Александр Христофорович взял в руку пухленькую ладонь жены.
— Неприятности?
«Ты даже не представляешь какие».
— Расскажешь?
«Потом».
Он спохватился.
— Я привёз тебе. Копию. Шестая глава. Этого, ирода…
С некоторых пор ему казалось, что Пушкин поселился у него в гостиной. Но дело обстояло хуже: Сверчок[4] обосновался у него в голове.
Лизавета Андревна читала «Онегина» одновременно с государем, а иногда раньше и выносила вердикты куда безжалостнее. В доме образовалась целая дамская ложа «Татьяна к добродетели». Жена, три старшие дочки — младшим рано. Езжала третья супруга министра Чернышёва, очень суетная, но властная бабёнка. Канкрина. Иной раз даже гренадерша Нессельроде, но редко, у неё свой салон. Никогда не показывалась только супруга Орлова, ханжа и плакса. Зато бывала старая княгиня Голицына, гусар-бабка, с настоящими седыми усами. Её вкатывали на крыльцо по пандусу, а дальше лакеи несли кресло на руках. Но разумом княгиня была бойка и совершенно ясна.

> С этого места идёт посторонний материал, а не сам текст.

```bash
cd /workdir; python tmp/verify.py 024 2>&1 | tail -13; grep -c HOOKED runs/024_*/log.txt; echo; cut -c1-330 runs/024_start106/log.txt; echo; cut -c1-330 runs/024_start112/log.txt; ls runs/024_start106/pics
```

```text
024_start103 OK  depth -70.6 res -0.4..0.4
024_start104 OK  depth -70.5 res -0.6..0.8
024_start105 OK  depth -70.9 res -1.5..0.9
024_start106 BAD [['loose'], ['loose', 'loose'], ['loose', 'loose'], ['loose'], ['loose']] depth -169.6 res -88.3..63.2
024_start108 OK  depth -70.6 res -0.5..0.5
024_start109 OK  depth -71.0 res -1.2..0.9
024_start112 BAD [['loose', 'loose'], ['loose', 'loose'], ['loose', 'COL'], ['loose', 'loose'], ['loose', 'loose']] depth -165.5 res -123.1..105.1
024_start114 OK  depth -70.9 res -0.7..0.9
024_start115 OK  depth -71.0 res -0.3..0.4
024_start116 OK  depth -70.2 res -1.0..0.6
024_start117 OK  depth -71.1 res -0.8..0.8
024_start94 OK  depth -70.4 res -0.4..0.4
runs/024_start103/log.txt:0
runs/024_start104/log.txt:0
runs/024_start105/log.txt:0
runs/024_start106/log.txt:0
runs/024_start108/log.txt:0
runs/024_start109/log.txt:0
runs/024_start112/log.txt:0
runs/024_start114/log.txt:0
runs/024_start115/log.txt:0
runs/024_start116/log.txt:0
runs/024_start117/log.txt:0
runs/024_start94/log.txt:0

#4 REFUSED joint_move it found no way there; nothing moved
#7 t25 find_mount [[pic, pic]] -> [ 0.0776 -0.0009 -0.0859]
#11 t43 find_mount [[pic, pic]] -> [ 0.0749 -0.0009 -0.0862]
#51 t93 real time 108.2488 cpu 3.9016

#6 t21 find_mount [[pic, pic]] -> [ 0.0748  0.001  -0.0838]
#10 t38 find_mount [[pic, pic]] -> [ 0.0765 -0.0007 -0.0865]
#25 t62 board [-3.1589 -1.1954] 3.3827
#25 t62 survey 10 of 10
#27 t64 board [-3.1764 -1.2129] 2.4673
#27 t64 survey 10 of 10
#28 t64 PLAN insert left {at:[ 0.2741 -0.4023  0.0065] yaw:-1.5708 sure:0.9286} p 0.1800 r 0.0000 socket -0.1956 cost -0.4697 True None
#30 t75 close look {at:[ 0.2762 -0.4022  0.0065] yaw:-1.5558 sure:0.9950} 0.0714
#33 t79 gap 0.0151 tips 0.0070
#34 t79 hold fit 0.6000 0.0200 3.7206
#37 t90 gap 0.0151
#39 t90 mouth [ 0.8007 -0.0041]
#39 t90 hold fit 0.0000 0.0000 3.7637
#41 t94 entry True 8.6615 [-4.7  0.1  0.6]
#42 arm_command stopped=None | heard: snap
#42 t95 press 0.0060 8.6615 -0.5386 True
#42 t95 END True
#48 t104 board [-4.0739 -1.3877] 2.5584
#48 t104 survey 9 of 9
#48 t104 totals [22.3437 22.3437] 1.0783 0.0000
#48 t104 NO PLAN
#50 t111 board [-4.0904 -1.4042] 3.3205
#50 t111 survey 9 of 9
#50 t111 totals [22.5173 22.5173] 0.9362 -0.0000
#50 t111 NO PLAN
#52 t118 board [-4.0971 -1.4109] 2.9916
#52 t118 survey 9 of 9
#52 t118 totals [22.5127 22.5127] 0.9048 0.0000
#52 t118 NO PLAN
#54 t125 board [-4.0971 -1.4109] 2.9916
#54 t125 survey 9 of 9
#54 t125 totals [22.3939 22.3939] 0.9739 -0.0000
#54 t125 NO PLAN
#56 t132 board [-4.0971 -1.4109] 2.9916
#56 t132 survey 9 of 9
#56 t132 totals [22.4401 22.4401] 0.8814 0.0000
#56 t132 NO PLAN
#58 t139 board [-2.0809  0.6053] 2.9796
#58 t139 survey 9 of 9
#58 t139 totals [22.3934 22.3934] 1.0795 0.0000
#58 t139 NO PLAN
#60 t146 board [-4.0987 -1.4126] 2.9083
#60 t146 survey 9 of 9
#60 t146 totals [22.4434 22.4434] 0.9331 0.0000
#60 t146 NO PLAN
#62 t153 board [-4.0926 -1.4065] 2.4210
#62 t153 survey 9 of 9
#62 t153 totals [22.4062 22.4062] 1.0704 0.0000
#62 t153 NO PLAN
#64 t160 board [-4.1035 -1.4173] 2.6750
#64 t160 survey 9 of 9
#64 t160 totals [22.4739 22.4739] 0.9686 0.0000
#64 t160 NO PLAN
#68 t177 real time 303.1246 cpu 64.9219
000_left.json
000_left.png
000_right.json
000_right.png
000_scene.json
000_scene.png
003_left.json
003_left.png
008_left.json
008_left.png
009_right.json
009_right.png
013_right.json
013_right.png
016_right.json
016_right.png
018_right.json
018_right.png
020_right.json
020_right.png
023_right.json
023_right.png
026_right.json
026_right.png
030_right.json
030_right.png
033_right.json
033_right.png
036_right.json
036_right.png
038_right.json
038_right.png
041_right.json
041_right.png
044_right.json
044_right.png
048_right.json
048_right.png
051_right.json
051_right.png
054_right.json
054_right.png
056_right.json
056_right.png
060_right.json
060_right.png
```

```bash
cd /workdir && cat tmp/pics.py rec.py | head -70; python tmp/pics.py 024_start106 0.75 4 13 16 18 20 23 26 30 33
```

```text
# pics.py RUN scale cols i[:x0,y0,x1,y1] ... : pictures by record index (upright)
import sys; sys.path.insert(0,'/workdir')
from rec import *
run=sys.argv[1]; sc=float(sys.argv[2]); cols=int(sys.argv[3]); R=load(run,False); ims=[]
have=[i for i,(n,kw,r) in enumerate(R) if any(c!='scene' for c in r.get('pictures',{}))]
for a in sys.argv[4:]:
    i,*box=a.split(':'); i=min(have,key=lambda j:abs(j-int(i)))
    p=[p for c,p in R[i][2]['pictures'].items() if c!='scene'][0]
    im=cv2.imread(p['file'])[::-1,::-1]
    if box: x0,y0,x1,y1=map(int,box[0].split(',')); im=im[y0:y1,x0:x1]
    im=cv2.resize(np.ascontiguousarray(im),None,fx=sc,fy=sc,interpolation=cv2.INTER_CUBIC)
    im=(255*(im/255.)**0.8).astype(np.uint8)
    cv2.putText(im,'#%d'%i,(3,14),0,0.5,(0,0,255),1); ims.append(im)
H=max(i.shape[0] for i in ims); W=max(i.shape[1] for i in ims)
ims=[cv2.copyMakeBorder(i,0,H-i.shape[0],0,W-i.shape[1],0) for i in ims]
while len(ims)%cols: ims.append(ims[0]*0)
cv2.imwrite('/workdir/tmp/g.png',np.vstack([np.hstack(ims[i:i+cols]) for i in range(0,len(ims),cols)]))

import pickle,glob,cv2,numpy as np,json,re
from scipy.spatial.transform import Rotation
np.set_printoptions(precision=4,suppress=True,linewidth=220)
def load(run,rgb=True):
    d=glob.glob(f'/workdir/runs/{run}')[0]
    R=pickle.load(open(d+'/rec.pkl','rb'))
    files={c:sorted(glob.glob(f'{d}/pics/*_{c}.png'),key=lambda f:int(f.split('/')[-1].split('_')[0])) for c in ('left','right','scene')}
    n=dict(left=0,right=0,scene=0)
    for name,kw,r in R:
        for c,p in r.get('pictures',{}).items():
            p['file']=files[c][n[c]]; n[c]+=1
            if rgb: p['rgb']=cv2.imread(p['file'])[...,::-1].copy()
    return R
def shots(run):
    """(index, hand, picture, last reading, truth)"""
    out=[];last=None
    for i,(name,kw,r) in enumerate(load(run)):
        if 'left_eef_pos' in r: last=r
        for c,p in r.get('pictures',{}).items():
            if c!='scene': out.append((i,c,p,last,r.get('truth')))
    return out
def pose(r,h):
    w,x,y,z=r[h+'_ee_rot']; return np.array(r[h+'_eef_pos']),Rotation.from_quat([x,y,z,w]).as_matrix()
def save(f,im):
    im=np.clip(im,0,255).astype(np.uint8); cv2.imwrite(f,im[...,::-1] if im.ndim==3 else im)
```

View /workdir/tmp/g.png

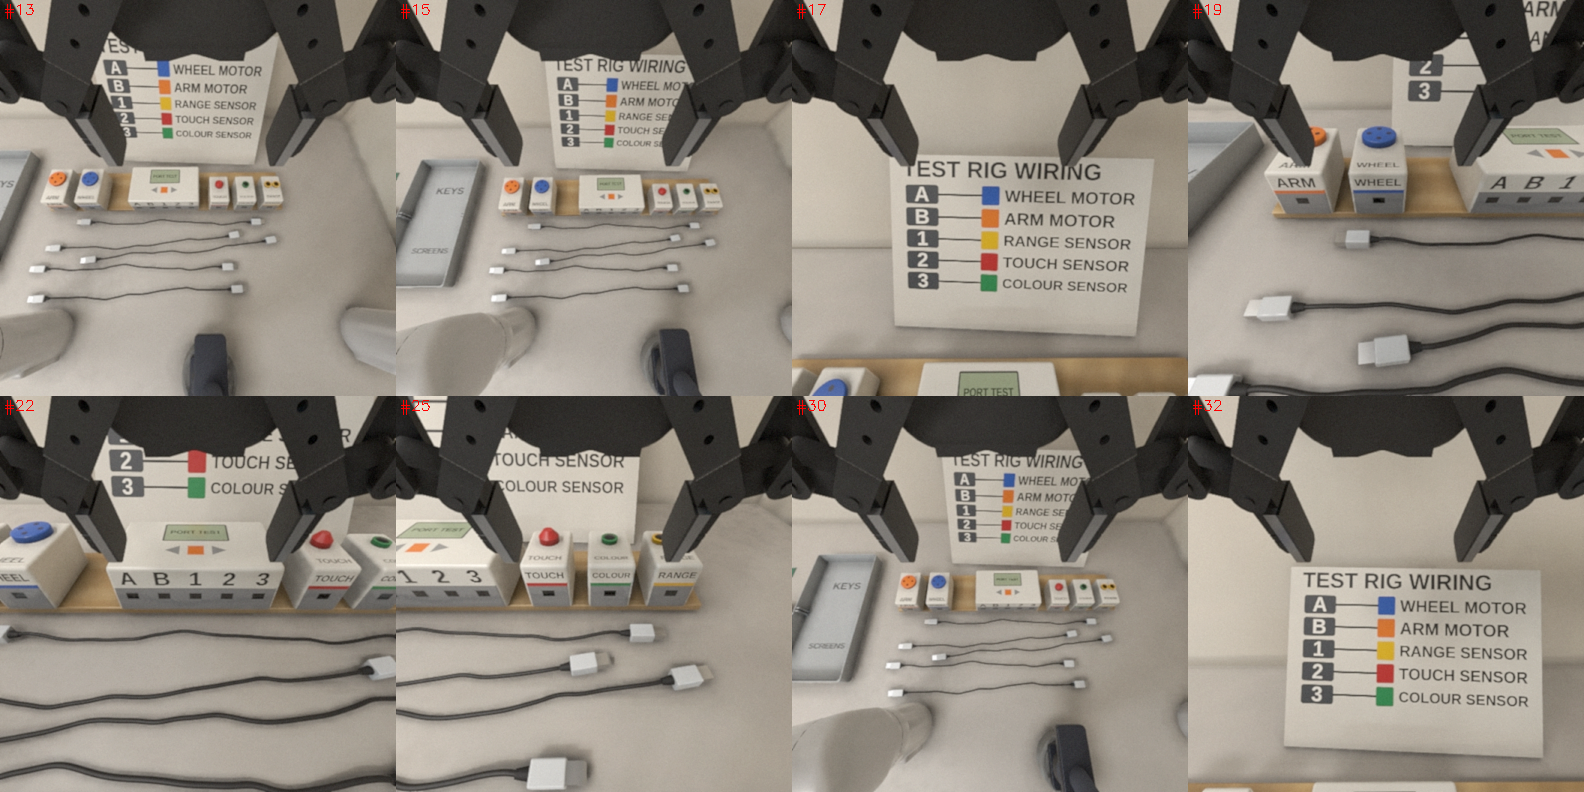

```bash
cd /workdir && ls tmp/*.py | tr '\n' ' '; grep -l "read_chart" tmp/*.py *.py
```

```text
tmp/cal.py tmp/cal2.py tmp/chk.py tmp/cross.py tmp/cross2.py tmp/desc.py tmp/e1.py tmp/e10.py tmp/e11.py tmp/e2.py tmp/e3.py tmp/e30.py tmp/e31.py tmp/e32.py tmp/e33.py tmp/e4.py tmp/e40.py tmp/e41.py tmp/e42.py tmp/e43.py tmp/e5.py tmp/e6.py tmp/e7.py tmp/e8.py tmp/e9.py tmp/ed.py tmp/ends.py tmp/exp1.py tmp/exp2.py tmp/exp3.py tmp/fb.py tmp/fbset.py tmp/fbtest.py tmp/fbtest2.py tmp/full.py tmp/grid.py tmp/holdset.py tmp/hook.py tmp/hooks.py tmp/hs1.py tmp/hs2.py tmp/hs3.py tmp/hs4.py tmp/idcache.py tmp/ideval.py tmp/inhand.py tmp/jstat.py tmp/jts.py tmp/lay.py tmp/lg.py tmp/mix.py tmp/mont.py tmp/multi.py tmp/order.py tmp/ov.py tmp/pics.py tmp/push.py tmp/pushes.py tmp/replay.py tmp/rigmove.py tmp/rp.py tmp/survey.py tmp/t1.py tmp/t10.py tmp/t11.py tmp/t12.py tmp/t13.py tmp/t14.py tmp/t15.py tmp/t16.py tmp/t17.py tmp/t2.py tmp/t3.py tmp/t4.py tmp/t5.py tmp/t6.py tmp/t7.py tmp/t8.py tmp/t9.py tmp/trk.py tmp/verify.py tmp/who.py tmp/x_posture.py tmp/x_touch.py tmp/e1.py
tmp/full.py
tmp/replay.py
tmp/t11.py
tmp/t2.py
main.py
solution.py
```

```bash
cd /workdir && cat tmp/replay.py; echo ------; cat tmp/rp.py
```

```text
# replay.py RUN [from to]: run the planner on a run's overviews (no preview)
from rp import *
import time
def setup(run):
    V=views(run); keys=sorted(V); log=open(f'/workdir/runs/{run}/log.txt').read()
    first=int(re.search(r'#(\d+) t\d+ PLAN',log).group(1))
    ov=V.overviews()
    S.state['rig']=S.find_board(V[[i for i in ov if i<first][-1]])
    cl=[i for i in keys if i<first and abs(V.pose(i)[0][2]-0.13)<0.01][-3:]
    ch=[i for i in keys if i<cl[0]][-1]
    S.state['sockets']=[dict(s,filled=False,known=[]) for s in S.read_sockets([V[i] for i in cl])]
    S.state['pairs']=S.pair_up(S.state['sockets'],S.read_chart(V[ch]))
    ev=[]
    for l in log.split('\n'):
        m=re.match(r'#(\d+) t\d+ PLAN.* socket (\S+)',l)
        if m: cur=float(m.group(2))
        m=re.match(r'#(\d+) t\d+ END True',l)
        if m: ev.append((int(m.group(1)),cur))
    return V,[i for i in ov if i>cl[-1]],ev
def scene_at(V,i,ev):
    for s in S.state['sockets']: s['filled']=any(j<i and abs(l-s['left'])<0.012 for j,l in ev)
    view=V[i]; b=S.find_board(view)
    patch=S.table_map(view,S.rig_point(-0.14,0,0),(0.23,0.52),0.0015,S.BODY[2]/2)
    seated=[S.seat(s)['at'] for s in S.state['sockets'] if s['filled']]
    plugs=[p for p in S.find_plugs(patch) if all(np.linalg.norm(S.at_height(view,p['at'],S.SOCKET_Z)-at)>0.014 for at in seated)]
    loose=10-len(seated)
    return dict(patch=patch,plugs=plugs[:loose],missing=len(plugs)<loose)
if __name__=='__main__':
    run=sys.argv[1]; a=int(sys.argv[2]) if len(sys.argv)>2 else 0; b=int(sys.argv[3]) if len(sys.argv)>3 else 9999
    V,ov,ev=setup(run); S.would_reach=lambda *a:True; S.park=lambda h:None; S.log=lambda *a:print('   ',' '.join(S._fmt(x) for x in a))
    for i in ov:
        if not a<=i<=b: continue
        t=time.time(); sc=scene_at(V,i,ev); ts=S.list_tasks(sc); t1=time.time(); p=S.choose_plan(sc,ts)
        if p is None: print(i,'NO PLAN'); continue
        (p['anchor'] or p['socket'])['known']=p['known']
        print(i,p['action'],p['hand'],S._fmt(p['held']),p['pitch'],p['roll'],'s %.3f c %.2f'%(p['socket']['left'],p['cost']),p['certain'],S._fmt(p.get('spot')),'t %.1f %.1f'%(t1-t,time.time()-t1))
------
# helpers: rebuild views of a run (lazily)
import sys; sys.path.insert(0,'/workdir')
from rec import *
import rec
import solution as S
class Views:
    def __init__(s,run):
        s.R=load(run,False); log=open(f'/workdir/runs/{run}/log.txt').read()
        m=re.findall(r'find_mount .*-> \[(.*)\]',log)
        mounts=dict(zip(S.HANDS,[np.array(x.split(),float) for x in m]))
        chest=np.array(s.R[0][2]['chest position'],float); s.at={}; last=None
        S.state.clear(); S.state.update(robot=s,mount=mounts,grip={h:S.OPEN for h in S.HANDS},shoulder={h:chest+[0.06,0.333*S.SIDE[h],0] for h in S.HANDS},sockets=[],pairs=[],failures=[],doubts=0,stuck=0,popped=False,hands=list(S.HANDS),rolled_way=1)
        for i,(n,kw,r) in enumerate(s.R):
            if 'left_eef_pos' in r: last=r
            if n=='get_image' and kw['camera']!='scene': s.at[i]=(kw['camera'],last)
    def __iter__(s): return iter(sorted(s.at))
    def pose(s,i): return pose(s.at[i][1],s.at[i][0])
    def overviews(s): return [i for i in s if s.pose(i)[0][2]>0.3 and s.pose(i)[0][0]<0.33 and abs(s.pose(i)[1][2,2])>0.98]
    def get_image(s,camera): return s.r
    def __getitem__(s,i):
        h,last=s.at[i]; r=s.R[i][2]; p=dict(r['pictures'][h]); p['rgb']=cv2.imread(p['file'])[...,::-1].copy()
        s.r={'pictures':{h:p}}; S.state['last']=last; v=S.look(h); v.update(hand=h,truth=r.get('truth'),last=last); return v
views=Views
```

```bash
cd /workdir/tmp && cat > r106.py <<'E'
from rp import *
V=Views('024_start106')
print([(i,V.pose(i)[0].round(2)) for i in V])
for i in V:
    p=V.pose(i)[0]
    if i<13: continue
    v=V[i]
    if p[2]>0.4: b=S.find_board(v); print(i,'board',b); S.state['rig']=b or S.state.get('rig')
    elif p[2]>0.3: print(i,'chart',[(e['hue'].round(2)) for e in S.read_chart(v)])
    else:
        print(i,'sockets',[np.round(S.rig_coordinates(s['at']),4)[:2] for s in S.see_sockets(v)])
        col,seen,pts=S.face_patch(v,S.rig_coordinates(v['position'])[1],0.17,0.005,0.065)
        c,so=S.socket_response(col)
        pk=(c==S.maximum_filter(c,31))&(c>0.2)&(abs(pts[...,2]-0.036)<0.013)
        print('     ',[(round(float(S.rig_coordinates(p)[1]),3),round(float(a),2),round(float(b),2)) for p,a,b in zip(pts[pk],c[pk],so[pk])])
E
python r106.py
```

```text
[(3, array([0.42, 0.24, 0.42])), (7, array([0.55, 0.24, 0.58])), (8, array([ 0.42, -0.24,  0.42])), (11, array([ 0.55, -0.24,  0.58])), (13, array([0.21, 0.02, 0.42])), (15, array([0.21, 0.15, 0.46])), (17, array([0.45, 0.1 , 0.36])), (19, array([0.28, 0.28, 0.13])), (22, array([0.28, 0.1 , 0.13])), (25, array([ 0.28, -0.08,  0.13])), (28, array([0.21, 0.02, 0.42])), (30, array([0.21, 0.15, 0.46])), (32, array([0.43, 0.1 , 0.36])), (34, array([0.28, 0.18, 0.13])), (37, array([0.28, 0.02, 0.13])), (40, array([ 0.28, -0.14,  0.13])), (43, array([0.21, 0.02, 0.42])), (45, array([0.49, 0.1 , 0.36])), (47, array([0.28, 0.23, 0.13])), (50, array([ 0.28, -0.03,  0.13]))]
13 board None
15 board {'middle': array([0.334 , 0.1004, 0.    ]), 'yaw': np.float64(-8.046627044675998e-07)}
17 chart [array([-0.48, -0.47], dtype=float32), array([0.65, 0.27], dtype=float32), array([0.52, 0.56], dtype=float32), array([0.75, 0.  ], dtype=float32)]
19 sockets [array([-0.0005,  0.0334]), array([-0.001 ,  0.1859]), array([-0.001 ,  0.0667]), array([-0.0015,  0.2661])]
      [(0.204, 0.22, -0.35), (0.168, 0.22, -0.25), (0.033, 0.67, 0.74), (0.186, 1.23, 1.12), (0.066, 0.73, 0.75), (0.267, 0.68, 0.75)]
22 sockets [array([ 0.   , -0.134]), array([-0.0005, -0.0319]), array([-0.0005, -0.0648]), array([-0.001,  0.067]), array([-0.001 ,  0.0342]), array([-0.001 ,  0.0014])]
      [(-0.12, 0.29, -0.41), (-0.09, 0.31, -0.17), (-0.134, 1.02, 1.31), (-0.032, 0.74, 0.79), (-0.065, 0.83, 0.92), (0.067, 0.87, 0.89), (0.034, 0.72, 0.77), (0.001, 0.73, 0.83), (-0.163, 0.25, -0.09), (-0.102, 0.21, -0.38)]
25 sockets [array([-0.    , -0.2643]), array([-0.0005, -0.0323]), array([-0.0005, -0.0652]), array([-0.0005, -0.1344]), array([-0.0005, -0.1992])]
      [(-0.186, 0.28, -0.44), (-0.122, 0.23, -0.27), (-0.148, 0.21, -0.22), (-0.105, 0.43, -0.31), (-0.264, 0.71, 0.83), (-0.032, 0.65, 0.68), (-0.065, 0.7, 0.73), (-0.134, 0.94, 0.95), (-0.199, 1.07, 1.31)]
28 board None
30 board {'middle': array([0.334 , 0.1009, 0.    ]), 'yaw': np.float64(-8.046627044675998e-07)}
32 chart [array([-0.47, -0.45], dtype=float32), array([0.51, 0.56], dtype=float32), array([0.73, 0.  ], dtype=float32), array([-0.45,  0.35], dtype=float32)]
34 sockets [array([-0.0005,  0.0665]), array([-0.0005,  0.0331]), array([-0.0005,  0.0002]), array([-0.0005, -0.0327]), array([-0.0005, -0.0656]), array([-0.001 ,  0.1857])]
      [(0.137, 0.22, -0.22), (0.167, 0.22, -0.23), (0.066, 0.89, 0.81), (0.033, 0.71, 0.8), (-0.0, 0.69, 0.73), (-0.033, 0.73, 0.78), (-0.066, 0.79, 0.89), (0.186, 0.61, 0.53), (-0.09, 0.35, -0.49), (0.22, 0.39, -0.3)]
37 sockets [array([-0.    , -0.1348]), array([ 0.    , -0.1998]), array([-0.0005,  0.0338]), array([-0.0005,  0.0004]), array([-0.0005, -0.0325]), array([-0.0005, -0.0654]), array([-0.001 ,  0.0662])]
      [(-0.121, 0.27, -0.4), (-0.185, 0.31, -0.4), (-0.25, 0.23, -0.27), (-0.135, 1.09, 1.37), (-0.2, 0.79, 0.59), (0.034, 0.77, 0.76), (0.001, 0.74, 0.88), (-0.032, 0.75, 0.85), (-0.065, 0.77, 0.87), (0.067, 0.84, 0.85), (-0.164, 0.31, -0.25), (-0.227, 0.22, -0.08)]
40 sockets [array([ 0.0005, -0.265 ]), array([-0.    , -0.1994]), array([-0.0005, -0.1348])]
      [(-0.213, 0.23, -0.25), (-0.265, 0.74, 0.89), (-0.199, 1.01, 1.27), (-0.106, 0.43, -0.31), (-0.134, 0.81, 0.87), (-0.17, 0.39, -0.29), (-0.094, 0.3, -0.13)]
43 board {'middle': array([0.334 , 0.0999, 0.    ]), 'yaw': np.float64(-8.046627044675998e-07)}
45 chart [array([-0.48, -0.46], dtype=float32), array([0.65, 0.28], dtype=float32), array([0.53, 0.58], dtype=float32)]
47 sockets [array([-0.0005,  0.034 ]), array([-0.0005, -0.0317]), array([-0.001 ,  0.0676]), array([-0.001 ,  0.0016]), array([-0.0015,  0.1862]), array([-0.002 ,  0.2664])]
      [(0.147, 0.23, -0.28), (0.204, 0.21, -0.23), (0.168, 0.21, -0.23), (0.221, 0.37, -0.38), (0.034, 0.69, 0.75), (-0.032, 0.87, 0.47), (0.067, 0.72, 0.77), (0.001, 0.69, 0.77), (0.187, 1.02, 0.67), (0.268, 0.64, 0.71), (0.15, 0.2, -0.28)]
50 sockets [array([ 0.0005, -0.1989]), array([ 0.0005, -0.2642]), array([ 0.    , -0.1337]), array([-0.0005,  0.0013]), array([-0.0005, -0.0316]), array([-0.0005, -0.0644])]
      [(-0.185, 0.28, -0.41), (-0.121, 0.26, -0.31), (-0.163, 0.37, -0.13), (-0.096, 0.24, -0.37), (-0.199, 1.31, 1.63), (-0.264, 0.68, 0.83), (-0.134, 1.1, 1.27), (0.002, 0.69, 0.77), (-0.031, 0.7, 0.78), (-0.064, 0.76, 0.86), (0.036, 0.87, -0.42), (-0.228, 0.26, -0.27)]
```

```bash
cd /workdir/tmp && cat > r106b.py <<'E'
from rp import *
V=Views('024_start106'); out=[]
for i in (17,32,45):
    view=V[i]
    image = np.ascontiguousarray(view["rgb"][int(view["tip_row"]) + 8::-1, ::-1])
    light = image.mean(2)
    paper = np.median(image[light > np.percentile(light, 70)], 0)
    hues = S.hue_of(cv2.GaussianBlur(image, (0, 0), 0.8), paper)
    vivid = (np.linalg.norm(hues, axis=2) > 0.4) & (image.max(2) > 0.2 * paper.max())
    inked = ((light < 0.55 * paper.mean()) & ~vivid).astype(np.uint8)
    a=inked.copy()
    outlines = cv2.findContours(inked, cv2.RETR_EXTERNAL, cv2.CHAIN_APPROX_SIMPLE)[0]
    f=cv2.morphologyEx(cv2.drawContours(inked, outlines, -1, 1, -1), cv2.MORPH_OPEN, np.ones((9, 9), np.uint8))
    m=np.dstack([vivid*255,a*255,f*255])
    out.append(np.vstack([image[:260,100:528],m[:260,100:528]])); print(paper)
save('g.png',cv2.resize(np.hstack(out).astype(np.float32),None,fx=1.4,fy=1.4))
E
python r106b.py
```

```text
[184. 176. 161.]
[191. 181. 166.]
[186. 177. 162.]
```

— Эк девку занесло, — тужила она о героине. — Ну да ничего, выправится. Лишь бы он, злодей, не вздумал на ней жениться. К чему такой муж? Имением не управляет. Не служит…
— Автор сам висит между небом и землёй, захотел изобразить таких же, — старалась примирить всё мнения хозяйка. — Да, хвала Создателю, их немного. Вот князь Вяземский из наших, а туда же.
Ой, матушка, как ты не права! Генерал обычно слушал вполуха и не встревал. Себе дороже. Но замечание про Вяземского его насмешило. Не наш, совсем не наш. И умеет это показать даже государю. Пушкин тож. Грибоедов тож. Древние роды, гордые. И где они теперь? На вторых, на десятых ролях. Кому принуждены кланяться? Всякой сволочи, которую надуло из-за границы в петровское окно с косой рамой.
Ты сама, мать, из каких? Казачка? Коромыслом перешибёшь? Да твоих предков у них на дворе секли. Ибо предки твои беглые, на вольные земли, подальше от барина. А муж твой кто? Остзейская рожа…
— Но нельзя и отрицать, что сочинитель умеет понять женские чувствования. — На этой фразе супруги генерал вернулся к реальности. — Достаёт до самого сердца. И умеет показать как на ладони.
Завтра с утра, перед поездкой в должность, он ей покажет, кто и чём достаёт до сердца. А вынимать ретивое на общее обозрение лучше бы не надо. Заплюют. Затопчут.
После обеда он работал дома. В своём кабинете. Прежний Шурка дорого бы дал за такой кабинет. Красное дерево, бронза, наборный паркет, ковёр, чтобы ноги не мёрзли. А какой стол? Не стол — царство!
На нём можно было выстраивать полки оловянных солдатиков и вести игрушечные сражения, благо сукно зелёное. Даже жаль загромождать его бумагами. Ну да будем считать их горами-монбланами со снежными вершинами…
А прибор, а свечи, а лампа в колпаке из венского стекла! Нет, всё это исключительно способствует труду государственного мужа. Не в избе, не на колене, не на сапоге… Стар он уже на голенище-то писать!
И как бы подтверждая, что поселился здесь всерьёз и надолго, Александр Христофорович приказал втиснуть к стене против окон любимый старинный шкаф — фамильную ценность. Саксония, XVII век, морёный дуб, резьба, щекастые путти, шаловливо выглядывающие из гроздьев винограда. Кое-где побитый. Но ведь двести лет! Если честно, то великая фамильная ценность была им же и обезображена, таскаясь за семьёй то в Гадяч, то в Воронеж, то в Петербург.
4
Сверчок — прозвище А.С. Пушкина, принятое в литературном обществе «Арзамас» и в кругу Н.М. Карамзина.